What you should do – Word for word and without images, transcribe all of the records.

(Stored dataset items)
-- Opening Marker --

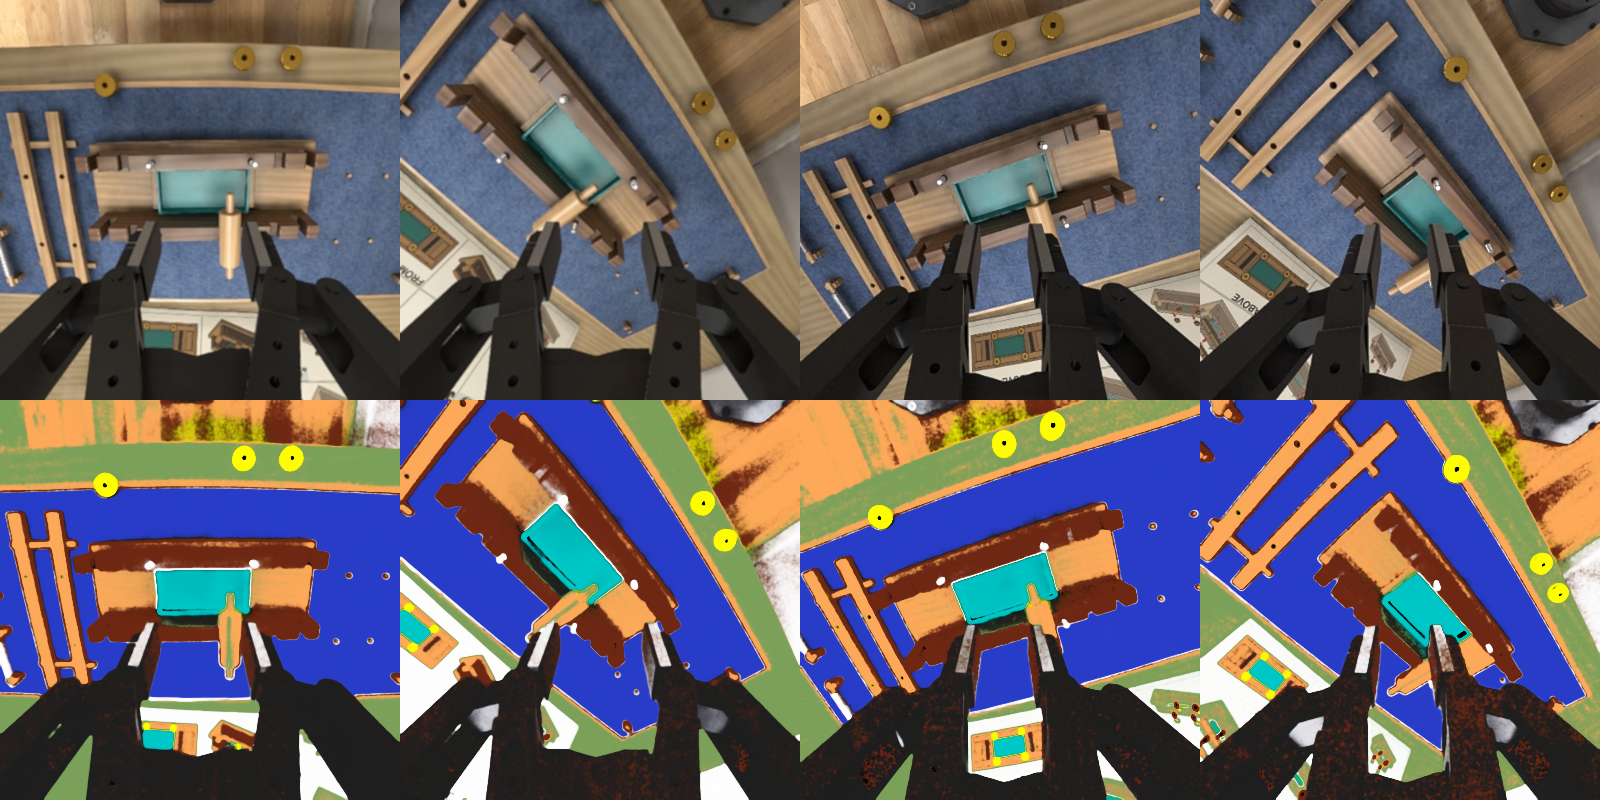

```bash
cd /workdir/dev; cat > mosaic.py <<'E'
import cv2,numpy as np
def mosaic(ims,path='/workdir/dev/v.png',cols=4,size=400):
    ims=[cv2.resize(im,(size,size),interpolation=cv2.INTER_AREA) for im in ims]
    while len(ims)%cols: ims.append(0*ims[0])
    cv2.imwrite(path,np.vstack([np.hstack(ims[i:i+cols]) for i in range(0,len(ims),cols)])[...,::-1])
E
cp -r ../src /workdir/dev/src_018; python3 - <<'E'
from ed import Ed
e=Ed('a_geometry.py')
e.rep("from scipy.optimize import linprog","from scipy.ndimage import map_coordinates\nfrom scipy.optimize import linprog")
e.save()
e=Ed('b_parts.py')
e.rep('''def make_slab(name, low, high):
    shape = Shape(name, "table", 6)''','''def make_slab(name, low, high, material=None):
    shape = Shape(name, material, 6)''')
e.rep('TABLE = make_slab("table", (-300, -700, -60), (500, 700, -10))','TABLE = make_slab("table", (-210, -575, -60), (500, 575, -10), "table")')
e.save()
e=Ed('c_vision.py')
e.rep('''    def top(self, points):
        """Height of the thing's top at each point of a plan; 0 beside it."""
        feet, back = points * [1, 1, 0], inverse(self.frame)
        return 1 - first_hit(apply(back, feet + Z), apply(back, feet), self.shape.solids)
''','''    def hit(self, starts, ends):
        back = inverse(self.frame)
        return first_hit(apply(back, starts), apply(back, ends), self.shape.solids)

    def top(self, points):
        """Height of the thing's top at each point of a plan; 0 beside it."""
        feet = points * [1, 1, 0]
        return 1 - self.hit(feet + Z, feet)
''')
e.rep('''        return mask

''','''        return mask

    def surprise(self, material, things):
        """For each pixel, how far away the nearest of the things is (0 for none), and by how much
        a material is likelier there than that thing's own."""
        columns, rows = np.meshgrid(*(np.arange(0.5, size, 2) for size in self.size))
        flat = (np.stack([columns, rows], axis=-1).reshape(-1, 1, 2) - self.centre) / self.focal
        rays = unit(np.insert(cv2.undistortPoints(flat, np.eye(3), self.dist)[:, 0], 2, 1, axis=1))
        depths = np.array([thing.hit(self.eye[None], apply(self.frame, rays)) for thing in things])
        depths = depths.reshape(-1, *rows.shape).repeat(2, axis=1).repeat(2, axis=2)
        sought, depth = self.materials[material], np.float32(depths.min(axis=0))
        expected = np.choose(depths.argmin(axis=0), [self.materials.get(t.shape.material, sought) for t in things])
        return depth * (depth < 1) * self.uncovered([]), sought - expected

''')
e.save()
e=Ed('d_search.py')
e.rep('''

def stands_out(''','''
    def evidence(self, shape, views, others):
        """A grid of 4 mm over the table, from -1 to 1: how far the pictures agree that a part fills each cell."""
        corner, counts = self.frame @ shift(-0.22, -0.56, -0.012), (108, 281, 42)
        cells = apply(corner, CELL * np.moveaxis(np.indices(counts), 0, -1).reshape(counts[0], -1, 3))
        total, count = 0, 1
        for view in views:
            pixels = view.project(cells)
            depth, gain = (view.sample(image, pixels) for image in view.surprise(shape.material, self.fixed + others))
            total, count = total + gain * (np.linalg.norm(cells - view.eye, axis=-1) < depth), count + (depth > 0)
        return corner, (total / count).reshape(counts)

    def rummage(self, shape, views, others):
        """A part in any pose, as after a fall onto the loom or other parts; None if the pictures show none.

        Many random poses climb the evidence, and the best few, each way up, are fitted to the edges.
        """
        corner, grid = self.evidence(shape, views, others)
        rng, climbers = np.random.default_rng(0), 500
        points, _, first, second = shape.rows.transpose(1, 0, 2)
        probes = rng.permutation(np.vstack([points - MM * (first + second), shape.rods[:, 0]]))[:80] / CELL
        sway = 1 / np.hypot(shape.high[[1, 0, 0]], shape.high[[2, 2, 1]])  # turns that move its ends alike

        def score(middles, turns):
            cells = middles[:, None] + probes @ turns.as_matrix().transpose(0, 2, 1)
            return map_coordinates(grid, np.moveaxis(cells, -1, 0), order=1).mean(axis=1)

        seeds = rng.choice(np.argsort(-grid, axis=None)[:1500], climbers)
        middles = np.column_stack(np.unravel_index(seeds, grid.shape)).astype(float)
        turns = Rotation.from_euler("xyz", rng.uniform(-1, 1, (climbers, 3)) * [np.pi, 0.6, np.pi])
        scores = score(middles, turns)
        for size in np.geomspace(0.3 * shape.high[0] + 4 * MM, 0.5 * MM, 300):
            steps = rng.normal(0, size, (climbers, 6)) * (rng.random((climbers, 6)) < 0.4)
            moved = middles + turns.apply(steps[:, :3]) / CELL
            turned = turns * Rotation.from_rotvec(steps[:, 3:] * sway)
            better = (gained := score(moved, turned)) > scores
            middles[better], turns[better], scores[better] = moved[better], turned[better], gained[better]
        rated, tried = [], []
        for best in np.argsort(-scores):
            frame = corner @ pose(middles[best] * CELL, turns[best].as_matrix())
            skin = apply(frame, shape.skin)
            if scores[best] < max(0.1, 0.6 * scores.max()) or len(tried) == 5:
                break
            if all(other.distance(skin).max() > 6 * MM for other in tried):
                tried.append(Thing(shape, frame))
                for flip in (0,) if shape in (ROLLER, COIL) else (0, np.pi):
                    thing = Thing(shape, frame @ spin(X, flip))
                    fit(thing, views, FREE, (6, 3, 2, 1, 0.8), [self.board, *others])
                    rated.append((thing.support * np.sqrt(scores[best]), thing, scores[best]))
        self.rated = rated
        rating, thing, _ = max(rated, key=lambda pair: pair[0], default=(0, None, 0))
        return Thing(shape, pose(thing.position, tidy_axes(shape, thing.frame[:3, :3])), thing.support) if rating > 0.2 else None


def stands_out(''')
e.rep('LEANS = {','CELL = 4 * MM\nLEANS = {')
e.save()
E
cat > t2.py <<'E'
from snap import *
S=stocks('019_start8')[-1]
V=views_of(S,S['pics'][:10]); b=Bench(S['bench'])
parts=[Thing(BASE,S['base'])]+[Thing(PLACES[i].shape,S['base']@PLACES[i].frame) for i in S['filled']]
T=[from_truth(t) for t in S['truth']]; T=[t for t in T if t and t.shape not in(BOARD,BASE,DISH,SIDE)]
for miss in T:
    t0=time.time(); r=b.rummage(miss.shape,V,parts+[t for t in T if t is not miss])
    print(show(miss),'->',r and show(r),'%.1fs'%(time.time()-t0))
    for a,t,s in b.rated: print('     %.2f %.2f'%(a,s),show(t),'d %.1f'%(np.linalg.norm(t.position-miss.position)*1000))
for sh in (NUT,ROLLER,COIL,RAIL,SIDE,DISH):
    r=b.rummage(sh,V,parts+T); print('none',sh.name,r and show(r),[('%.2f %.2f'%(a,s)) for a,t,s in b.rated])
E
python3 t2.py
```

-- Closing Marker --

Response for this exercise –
```bash
cd /workdir/dev; cat > mosaic.py <<'E'
import cv2,numpy as np
def mosaic(ims,path='/workdir/dev/v.png',cols=4,size=400):
    ims=[cv2.resize(im,(size,size),interpolation=cv2.INTER_AREA) for im in ims]
    while len(ims)%cols: ims.append(0*ims[0])
    cv2.imwrite(path,np.vstack([np.hstack(ims[i:i+cols]) for i in range(0,len(ims),cols)])[...,::-1])
E
cp -r ../src /workdir/dev/src_018; python3 - <<'E'
from ed import Ed
e=Ed('a_geometry.py')
e.rep("from scipy.optimize import linprog","from scipy.ndimage import map_coordinates\nfrom scipy.optimize import linprog")
e.save()
e=Ed('b_parts.py')
e.rep('''def make_slab(name, low, high):
    shape = Shape(name, "table", 6)''','''def make_slab(name, low, high, material=None):
    shape = Shape(name, material, 6)''')
e.rep('TABLE = make_slab("table", (-300, -700, -60), (500, 700, -10))','TABLE = make_slab("table", (-210, -575, -60), (500, 575, -10), "table")')
e.save()
e=Ed('c_vision.py')
e.rep('''    def top(self, points):
        """Height of the thing's top at each point of a plan; 0 beside it."""
        feet, back = points * [1, 1, 0], inverse(self.frame)
        return 1 - first_hit(apply(back, feet + Z), apply(back, feet), self.shape.solids)
''','''    def hit(self, starts, ends):
        back = inverse(self.frame)
        return first_hit(apply(back, starts), apply(back, ends), self.shape.solids)

    def top(self, points):
        """Height of the thing's top at each point of a plan; 0 beside it."""
        feet = points * [1, 1, 0]
        return 1 - self.hit(feet + Z, feet)
''')
e.rep('''        return mask

''','''        return mask

    def surprise(self, material, things):
        """For each pixel, how far away the nearest of the things is (0 for none), and by how much
        a material is likelier there than that thing's own."""
        columns, rows = np.meshgrid(*(np.arange(0.5, size, 2) for size in self.size))
        flat = (np.stack([columns, rows], axis=-1).reshape(-1, 1, 2) - self.centre) / self.focal
        rays = unit(np.insert(cv2.undistortPoints(flat, np.eye(3), self.dist)[:, 0], 2, 1, axis=1))
        depths = np.array([thing.hit(self.eye[None], apply(self.frame, rays)) for thing in things])
        depths = depths.reshape(-1, *rows.shape).repeat(2, axis=1).repeat(2, axis=2)
        sought, depth = self.materials[material], np.float32(depths.min(axis=0))
        expected = np.choose(depths.argmin(axis=0), [self.materials.get(t.shape.material, sought) for t in things])
        return depth * (depth < 1) * self.uncovered([]), sought - expected

''')
e.save()
e=Ed('d_search.py')
e.rep('''

def stands_out(''','''
    def evidence(self, shape, views, others):
        """A grid of 4 mm over the table, from -1 to 1: how far the pictures agree that a part fills each cell."""
        corner, counts = self.frame @ shift(-0.22, -0.56, -0.012), (108, 281, 42)
        cells = apply(corner, CELL * np.moveaxis(np.indices(counts), 0, -1).reshape(counts[0], -1, 3))
        total, count = 0, 1
        for view in views:
            pixels = view.project(cells)
            depth, gain = (view.sample(image, pixels) for image in view.surprise(shape.material, self.fixed + others))
            total, count = total + gain * (np.linalg.norm(cells - view.eye, axis=-1) < depth), count + (depth > 0)
        return corner, (total / count).reshape(counts)

    def rummage(self, shape, views, others):
        """A part in any pose, as after a fall onto the loom or other parts; None if the pictures show none.

        Many random poses climb the evidence, and the best few, each way up, are fitted to the edges.
        """
        corner, grid = self.evidence(shape, views, others)
        rng, climbers = np.random.default_rng(0), 500
        points, _, first, second = shape.rows.transpose(1, 0, 2)
        probes = rng.permutation(np.vstack([points - MM * (first + second), shape.rods[:, 0]]))[:80] / CELL
        sway = 1 / np.hypot(shape.high[[1, 0, 0]], shape.high[[2, 2, 1]])  # turns that move its ends alike

        def score(middles, turns):
            cells = middles[:, None] + probes @ turns.as_matrix().transpose(0, 2, 1)
            return map_coordinates(grid, np.moveaxis(cells, -1, 0), order=1).mean(axis=1)

        seeds = rng.choice(np.argsort(-grid, axis=None)[:1500], climbers)
        middles = np.column_stack(np.unravel_index(seeds, grid.shape)).astype(float)
        turns = Rotation.from_euler("xyz", rng.uniform(-1, 1, (climbers, 3)) * [np.pi, 0.6, np.pi])
        scores = score(middles, turns)
        for size in np.geomspace(0.3 * shape.high[0] + 4 * MM, 0.5 * MM, 300):
            steps = rng.normal(0, size, (climbers, 6)) * (rng.random((climbers, 6)) < 0.4)
            moved = middles + turns.apply(steps[:, :3]) / CELL
            turned = turns * Rotation.from_rotvec(steps[:, 3:] * sway)
            better = (gained := score(moved, turned)) > scores
            middles[better], turns[better], scores[better] = moved[better], turned[better], gained[better]
        rated, tried = [], []
        for best in np.argsort(-scores):
            frame = corner @ pose(middles[best] * CELL, turns[best].as_matrix())
            skin = apply(frame, shape.skin)
            if scores[best] < max(0.1, 0.6 * scores.max()) or len(tried) == 5:
                break
            if all(other.distance(skin).max() > 6 * MM for other in tried):
                tried.append(Thing(shape, frame))
                for flip in (0,) if shape in (ROLLER, COIL) else (0, np.pi):
                    thing = Thing(shape, frame @ spin(X, flip))
                    fit(thing, views, FREE, (6, 3, 2, 1, 0.8), [self.board, *others])
                    rated.append((thing.support * np.sqrt(scores[best]), thing, scores[best]))
        self.rated = rated
        rating, thing, _ = max(rated, key=lambda pair: pair[0], default=(0, None, 0))
        return Thing(shape, pose(thing.position, tidy_axes(shape, thing.frame[:3, :3])), thing.support) if rating > 0.2 else None


def stands_out(''')
e.rep('LEANS = {','CELL = 4 * MM\nLEANS = {')
e.save()
E
cat > t2.py <<'E'
from snap import *
S=stocks('019_start8')[-1]
V=views_of(S,S['pics'][:10]); b=Bench(S['bench'])
parts=[Thing(BASE,S['base'])]+[Thing(PLACES[i].shape,S['base']@PLACES[i].frame) for i in S['filled']]
T=[from_truth(t) for t in S['truth']]; T=[t for t in T if t and t.shape not in(BOARD,BASE,DISH,SIDE)]
for miss in T:
    t0=time.time(); r=b.rummage(miss.shape,V,parts+[t for t in T if t is not miss])
    print(show(miss),'->',r and show(r),'%.1fs'%(time.time()-t0))
    for a,t,s in b.rated: print('     %.2f %.2f'%(a,s),show(t),'d %.1f'%(np.linalg.norm(t.position-miss.position)*1000))
for sh in (NUT,ROLLER,COIL,RAIL,SIDE,DISH):
    r=b.rummage(sh,V,parts+T); print('none',sh.name,r and show(r),[('%.2f %.2f'%(a,s)) for a,t,s in b.rated])
E
python3 t2.py
```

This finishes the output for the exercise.